Optionally, accessory tools, such as wands, crevasse tools, turbo
brushes, hoses or other devices may be coupled to the upstream end
22 of the handle 17.
[0304] In another example of an above floor cleaning mode, as
exemplified in FIG. 11, the surface cleaning unit 4 can remain
mounted on the upper portion 2 and the upper wand portion 101 can
be detached from the hinge 103 to provide an extended wand for
above floor cleaning. This configuration may help extend the reach
of a user, as compared to the configuration of FIG. 7. Optionally,
additional accessory tools may be coupled to the upstream end 25 of
the upper wand portion 101, including for example a crevice tool
(FIG. 15), a cleaning brush 26 (optionally an electrically powered
brush or an air driven turbo brush, see FIG. 14) and any other type
of accessory including a power tool such as a sander 27 (FIG.
16).
[0305] In another example of an above floor cleaning mode, as
exemplified in FIG. 12, the surface cleaning unit 4 can be detached
from the upper portion 2, and substantially all of the upper
portion 2 can be detached from the surface cleaning head 3. In this
configuration, both the upper and lower wand portions 101, 102
co-operate to further extend the user's reach, as compared to the
configurations of FIGS. 7 and 11. Optionally, additional accessory
tools may be coupled to the upstream end 28 of the upper portion
2.
[0306] In another example of an above floor cleaning mode, as
exemplified in FIG. 13, the surface cleaning unit 4 can be detached
from the upper portion 2 and the handle 17 can be detached from the
upper portion 2.
[0307] Optionally, one or more auxiliary support members, including
for example a wheel and a roller, can be provided on the rear of
the surface cleaning apparatus and/or the upper portion and
configured to contact the floor (or other surface) when the upper
portion is inclined or placed close to the surface (see FIG. 10).
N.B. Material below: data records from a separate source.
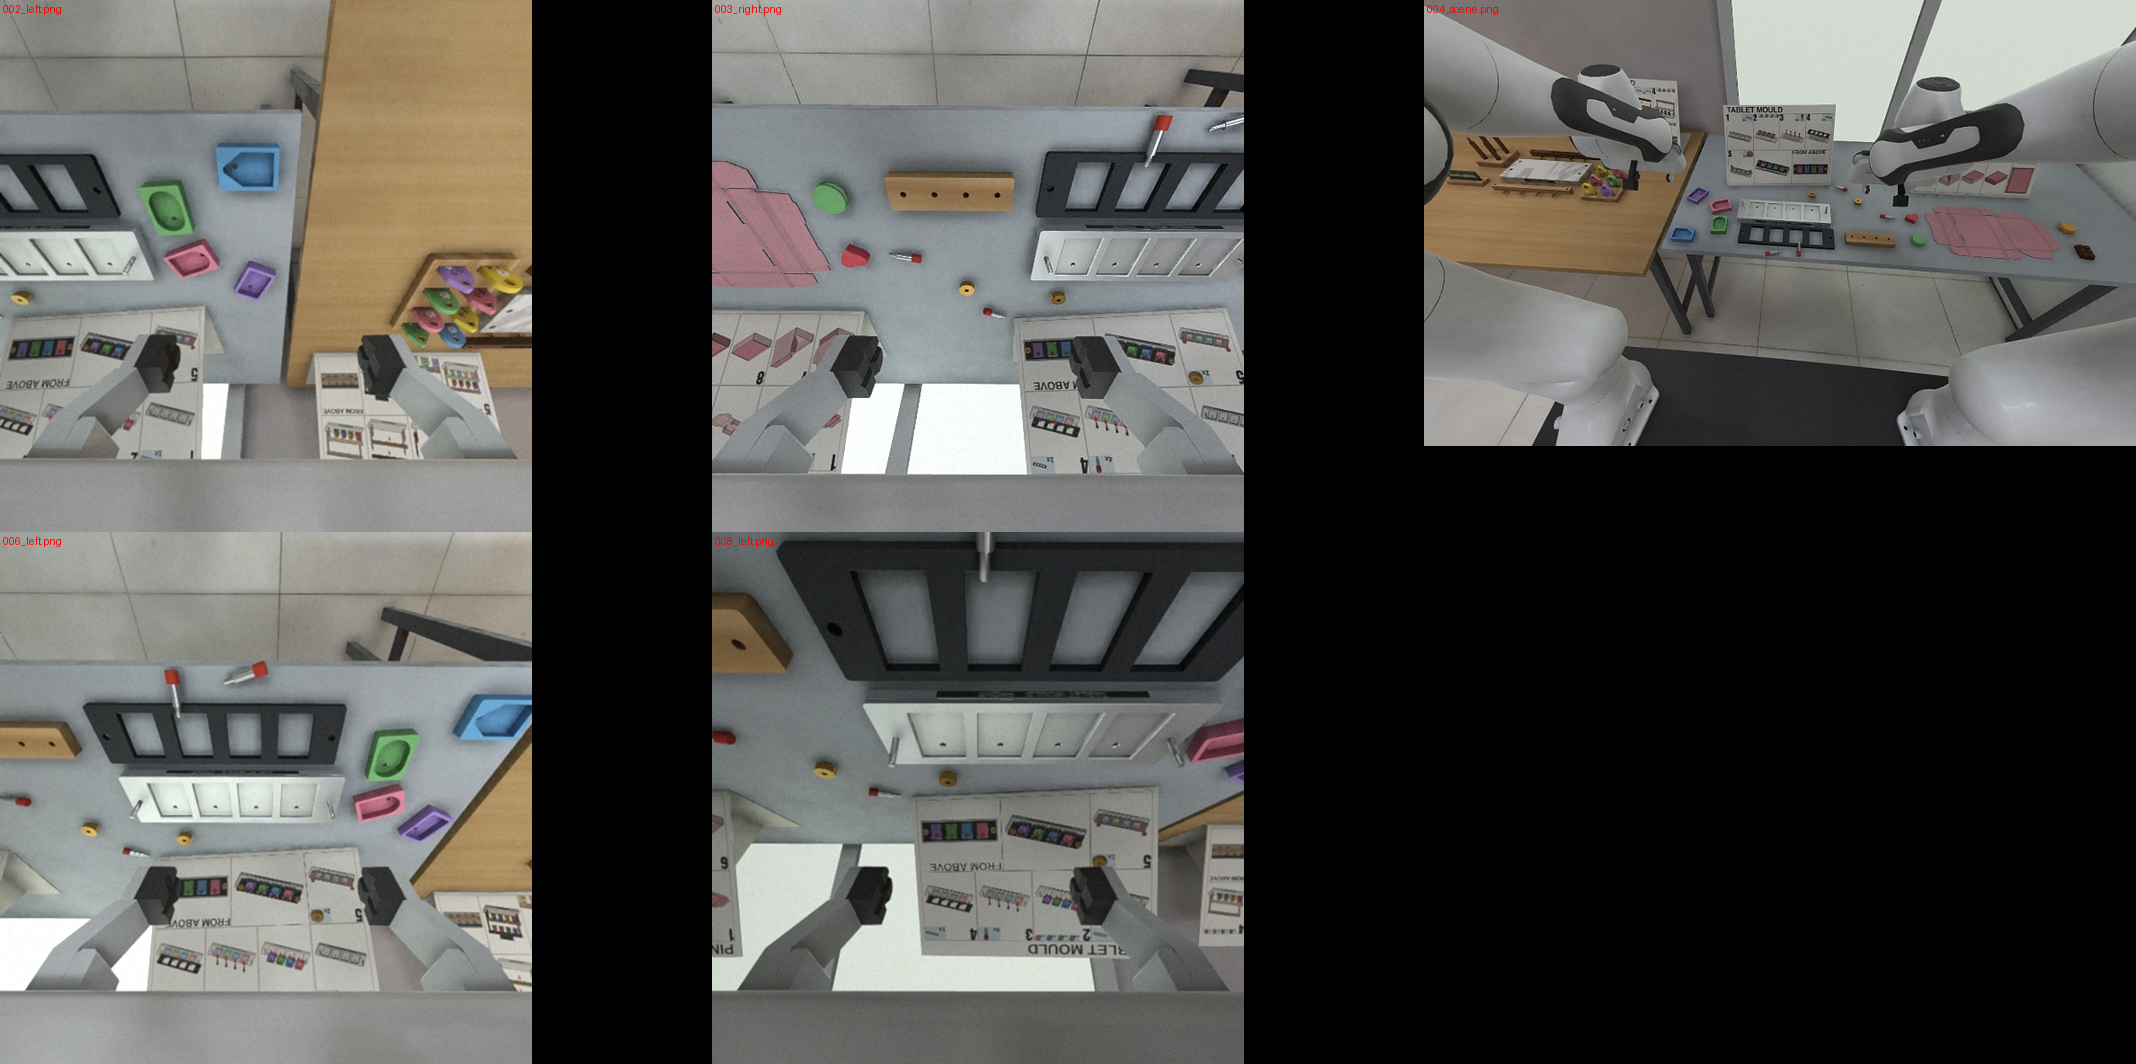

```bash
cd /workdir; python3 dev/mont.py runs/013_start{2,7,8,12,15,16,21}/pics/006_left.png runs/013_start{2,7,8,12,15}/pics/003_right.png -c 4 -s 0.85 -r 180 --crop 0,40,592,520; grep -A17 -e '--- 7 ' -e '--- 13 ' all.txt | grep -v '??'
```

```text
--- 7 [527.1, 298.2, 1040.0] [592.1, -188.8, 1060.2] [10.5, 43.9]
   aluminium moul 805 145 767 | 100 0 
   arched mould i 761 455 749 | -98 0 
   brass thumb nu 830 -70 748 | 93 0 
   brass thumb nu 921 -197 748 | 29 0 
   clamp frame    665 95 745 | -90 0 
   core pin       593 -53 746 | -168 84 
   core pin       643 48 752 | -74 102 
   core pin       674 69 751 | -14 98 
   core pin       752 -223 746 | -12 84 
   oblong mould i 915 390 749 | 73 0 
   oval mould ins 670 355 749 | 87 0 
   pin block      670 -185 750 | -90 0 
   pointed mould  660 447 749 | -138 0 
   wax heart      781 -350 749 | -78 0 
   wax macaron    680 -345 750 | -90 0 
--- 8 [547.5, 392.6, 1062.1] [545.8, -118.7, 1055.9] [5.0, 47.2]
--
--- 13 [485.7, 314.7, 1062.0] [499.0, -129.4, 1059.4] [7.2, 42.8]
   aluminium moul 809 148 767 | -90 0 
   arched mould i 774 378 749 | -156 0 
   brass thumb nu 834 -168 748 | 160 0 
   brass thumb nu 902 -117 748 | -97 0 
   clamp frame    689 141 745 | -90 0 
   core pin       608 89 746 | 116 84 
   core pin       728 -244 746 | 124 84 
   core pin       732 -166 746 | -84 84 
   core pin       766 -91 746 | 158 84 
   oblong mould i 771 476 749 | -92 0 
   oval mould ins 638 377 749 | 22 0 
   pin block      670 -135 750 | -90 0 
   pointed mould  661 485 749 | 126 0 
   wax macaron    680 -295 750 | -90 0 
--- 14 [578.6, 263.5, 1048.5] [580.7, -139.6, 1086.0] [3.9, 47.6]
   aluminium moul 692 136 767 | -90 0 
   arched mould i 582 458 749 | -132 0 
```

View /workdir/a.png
Providing an auxiliary support member may help carry some of the
weight of the surface cleaning unit and/or upper portion when in a
generally horizontal configuration. The auxiliary support member
may also help the upper portion 2 and/or surface cleaning unit 4 to
roll relatively easily over the floor when in the horizontal
position. This may help a user to more easily maneuver the upper
portion and/or surface cleaning unit under obstacles, such as a
bed, cabinet or other piece of furniture. In the illustrated
embodiment the auxiliary support member is a roller 30 provided on
the back side of the lower wand portion 102.
Removable Cyclone
[0308] The following is a description of a removable cyclone that
may be used by itself in any surface cleaning apparatus or in any
combination or sub-combination with any other feature or features
disclosed herein.
[0309] Optionally, the cyclone bin assembly 9 can be detachable
from the motor housing 12. Providing a detachable cyclone bin
assembly 9 may allow a user to carry the cyclone bin assembly 9 to
a garbage can for emptying, without needing to carry or move the
rest of the surface cleaning apparatus 1. Preferably, the cyclone
bin assembly 9 can be separated from the motor housing 12 while the
surface cleaning unit 4 is mounted on the upper portion 2 and also
when the surface cleaning unit 4 is separated from the upper
portion 2. Referring to FIG. 17, in the illustrated embodiment the
cyclone bin assembly 9 is removable as a closed module, which may
help prevent dirt and debris from spilling out of the cyclone bin
assembly 9 during transport.
[0310] In the illustrated embodiment, removing the cyclone bin
assembly 9 reveals a pre-motor filter chamber 31 that is positioned
in the air flow path between the cyclone bin assembly 9 and the
suction motor 8 (see also FIG. 4). One or more filters can be
provided in the pre-motor filter chamber 31 to filter the air
exiting the cyclone bin assembly 9 before it reaches the motor 8.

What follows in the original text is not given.